Provenance
Probably (sale, by J. A. Jolles and H. de Winter, Amsterdam, 23 May 1764, no. 41, bought in). C. Price, London; Frederick Howard, 5th earl of Carlisle [1748-1825], London, and Castle Howard, Yorkshire, by 1771;[1] by descent in the Howard family to George James Howard, 9th earl of Carlisle [1843-1911], London, and Castle Howard; purchased September 1907 by (P. & D. Colnaghi, London), half share with (M. Knoedler & Co., London and New York);[2] sold July 1909 to William Andrews Clark [1839-1925], New York; bequest 1926 to the Corcoran Gallery of Art, Washington; acquired 2014 by the National Gallery of Art.

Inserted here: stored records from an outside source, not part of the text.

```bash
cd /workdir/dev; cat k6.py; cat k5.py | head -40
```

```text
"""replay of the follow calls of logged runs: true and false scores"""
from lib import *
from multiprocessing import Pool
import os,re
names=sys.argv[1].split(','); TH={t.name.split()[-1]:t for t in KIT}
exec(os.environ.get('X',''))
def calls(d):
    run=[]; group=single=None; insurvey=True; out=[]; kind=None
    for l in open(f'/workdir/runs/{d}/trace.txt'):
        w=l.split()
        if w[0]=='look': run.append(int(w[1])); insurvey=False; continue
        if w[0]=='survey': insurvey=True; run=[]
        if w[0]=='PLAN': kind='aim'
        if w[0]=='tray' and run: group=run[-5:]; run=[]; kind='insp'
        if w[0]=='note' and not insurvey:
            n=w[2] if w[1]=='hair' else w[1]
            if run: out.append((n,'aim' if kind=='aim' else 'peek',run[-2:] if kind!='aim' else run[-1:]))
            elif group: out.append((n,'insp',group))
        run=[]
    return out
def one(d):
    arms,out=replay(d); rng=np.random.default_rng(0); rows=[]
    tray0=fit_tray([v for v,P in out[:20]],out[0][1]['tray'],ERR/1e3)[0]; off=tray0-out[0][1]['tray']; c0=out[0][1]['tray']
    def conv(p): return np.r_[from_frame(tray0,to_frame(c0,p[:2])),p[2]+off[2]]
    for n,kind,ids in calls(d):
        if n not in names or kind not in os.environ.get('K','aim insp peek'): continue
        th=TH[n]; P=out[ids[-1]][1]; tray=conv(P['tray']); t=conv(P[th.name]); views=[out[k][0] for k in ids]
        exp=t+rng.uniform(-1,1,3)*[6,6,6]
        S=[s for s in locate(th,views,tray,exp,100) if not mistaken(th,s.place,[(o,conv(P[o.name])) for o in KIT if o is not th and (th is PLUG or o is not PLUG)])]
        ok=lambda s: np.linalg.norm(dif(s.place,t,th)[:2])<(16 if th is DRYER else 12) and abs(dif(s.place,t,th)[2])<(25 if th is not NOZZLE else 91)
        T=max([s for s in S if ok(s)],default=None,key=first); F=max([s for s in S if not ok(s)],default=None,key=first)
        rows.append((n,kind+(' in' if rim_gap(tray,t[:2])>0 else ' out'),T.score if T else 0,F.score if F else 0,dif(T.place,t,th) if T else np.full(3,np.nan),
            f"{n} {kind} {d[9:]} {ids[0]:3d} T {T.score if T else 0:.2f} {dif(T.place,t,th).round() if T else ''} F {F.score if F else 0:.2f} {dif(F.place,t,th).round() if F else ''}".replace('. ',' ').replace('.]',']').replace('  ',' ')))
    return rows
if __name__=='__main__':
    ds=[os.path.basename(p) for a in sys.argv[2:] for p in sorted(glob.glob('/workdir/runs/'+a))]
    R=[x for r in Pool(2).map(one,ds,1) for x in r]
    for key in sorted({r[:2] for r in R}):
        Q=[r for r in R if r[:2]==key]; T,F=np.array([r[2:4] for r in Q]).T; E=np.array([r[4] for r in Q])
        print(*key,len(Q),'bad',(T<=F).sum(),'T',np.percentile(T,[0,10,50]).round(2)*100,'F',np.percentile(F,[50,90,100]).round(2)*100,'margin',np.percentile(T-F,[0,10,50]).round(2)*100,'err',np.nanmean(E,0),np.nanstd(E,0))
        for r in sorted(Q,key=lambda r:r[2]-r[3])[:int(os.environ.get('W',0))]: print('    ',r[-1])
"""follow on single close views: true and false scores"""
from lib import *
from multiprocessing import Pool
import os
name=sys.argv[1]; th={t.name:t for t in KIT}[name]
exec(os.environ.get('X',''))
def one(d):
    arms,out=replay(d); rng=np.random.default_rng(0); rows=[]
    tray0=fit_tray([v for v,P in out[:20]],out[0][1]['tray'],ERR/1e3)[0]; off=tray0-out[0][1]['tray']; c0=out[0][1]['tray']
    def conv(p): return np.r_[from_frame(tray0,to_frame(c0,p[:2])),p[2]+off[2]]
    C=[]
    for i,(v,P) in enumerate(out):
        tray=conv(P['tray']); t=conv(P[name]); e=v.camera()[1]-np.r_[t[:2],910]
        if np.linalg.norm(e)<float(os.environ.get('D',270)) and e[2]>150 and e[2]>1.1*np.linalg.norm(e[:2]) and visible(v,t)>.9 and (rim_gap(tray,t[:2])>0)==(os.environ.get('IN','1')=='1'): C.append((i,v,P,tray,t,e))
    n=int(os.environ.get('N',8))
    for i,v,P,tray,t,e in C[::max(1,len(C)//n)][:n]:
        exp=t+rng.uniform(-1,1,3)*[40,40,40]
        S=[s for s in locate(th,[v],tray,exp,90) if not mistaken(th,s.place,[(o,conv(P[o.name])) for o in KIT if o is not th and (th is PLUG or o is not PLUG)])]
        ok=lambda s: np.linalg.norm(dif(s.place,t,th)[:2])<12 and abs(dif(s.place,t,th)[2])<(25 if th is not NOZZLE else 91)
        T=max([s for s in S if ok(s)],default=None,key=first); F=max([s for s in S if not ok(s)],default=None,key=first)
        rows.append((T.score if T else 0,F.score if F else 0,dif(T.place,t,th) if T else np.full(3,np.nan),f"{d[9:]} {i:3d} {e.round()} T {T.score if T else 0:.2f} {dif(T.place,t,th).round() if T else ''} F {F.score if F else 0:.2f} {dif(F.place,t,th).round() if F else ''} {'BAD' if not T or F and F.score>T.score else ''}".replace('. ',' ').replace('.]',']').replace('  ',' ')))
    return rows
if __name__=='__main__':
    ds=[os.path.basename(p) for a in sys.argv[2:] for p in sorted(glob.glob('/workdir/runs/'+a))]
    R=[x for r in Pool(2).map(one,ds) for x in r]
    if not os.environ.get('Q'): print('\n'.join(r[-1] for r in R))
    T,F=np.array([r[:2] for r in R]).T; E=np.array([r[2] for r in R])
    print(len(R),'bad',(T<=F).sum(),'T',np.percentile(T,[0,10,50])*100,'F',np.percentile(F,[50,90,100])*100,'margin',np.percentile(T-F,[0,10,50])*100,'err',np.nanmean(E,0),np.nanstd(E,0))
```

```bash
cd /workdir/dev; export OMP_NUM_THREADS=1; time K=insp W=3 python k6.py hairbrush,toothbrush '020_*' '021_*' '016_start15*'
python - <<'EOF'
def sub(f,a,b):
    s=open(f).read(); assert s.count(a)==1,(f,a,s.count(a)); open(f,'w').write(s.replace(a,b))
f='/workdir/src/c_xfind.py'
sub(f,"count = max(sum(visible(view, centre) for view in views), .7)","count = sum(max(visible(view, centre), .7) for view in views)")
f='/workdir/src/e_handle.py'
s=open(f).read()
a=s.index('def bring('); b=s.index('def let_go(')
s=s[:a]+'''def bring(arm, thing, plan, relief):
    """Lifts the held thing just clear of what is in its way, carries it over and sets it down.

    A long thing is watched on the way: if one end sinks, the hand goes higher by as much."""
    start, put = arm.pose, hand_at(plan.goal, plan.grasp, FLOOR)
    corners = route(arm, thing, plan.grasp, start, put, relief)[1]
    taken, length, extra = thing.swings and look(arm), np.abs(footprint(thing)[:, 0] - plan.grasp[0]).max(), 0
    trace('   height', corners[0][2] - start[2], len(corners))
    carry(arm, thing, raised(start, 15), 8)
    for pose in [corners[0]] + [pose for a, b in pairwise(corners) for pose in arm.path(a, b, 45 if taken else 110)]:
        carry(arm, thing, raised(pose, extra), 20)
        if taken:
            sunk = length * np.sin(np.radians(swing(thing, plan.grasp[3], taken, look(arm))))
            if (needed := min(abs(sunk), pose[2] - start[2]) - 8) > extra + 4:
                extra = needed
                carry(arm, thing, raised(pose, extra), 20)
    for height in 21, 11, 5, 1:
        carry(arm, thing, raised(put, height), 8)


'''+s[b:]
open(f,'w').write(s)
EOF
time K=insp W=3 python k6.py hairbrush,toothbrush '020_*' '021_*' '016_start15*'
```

[1] According to Alan Chong (“Aelbert Cuyp and the Meaning of Landscape,” Ph.D. dissertation, New York University, 1992: 374, 375 n. 1), the painting was sold by Price to Howard in 1771 or shortly before. This information comes from an 1865 inventory in the Castle Howard archives of the Earl of Carlisle’s house on Grosvenor Place in London, in which the painting is listed as number 92. The earl in 1865 would have been the Reverend William George Howard, 8th earl of Carlisle (1808-1889), who succeeded to the title in December of the previous year.
[2] The painting is stock number 11463 in the M. Knoedler & Co. Records, accession number 2012.M.54, Research Library, Getty Research Institute, Los Angeles: Painting Stockbook 5, 8800-12652, 1899 April -1911 December, p. 149; copy in NGA curatorial files.
Accession Number
2014.79.707
Medium
oil on panel
Dimensions
overall: 47.7 × 81.5 cm (18 3/4 × 32 1/16 in.) | framed: 76.84 × 110.81 × 12.7 cm (30 1/4 × 43 5/8 × 5 in.)
Classification
Painting
Credit Line
Corcoran Collection (William A. Clark Collection)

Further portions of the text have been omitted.